Eder. Óleo de Irene Gracia
Marcelo Figueras
El martes por la noche, merced a la graciosa intercesión de Marcelo Camaño (uno de los guionistas más notables de la TV argentina, vía Montecristo y Vidas robadas), conocí al fin a Cristian Alarcón.
En caso de que no hayan oído hablar de Alarcón, déjenme definirlo de la manera más simple: es uno de los narradores sobresalientes de este lugar. Que la mayor parte de sus textos y su libro Cuando me muera quiero que me toquen cumbia hayan sido difundidos como crónicas periodísticas es, en algún sentido, una cuestión menor. Lo que importa es que Alarcón narra historias tan increíbles como profundas. El hecho de que sus relatos sean verídicos y echen luz sobre el tiempo que nos tocó vivir agrega a sus textos una resonancia extra, conjugando lo mejor de ambos mundos: la seducción de la buena ficción, expresada con la autoridad de lo real.
Tenía miedo de que Alarcón fuese tenebroso, en sincronía con los temas que frecuenta. (Cuando me muera, sin ir más lejos, utiliza la figura de una suerte de Robin Hood lumpen, el Frente Vital, para pintar un estremecedor fresco de época: el momento en que la pobreza de las villas se volvió opresión, impulsando a toda una generación a una espiral descendente de drogas y violencia –que por supuesto, no ha parado desde entonces de sumirla en profundidades cada vez mayores.)
Pero en persona Alarcón tiene aquello que hace que sus crónicas sean diferentes: una enorme pasión, una alegría a flor de piel y una tendencia a perseguir el goce que convierte a sus relatos, que en otras manos se habrían tornado negrísimos, en una celebración de la vida que busca elevarse por encima de su circunstancia aun cuando el mundo entero se le plante en contra.
Cuando pienso en los mejores relatos en forma de libro que se hayan conocido aquí en las últimas décadas, Operación masacre de Rodolfo Walsh y Cuando me muera quiero que me toquen cumbia de Cristian Alarcón se me cuelan siempre en la lista.

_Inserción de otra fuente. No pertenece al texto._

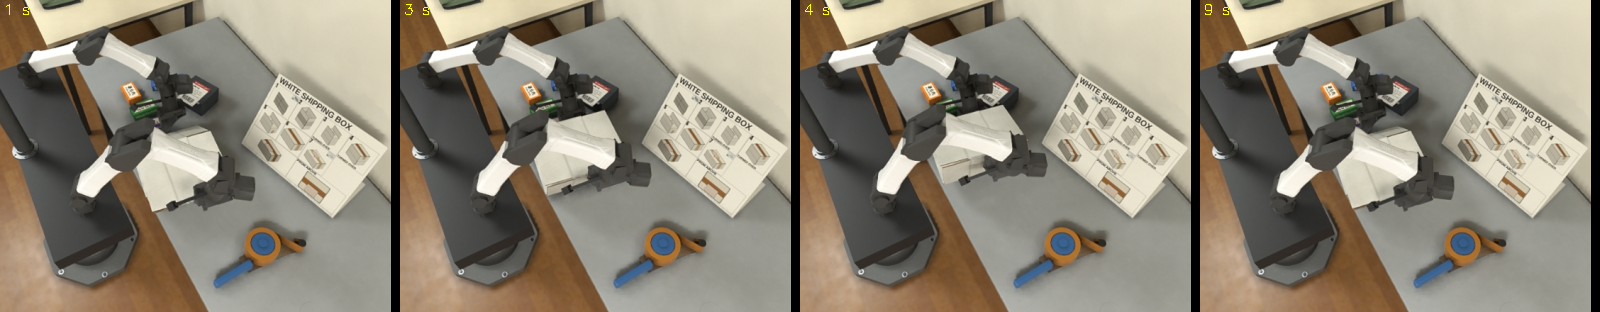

La cuestión del género (ficción versus no ficción) me parece menos importante que el valor intrínseco de esas narraciones. ¿Por qué habría de relegarlas a los confines del periodismo, o del non fiction, cuando sus historias son más poderosas y están mejor contadas que la inmensa mayoría de lo que hoy pasa por ficción?
Lo que importa es que tanto Walsh como Alarcón proceden con los instintos naturales del narrador: van donde están las historias más alucinantes. Y si estas historias han tenido lugar en el mundo real, ¿por qué deberían recusarlas, o deformarlas para pretender que tan sólo ocurrieron en el universo de su imaginación?
La buena noticia es que se viene un nuevo libro de Alarcón: Si me querés, quereme transa. Y la frutilla de la torta, al menos para mí, es que prometió pasarme el texto original para que no deba esperar hasta su salida en noviembre.
En ese caso, seré indiscreto en el lugar adecuado y les contaré aquí qué tal fue la experiencia.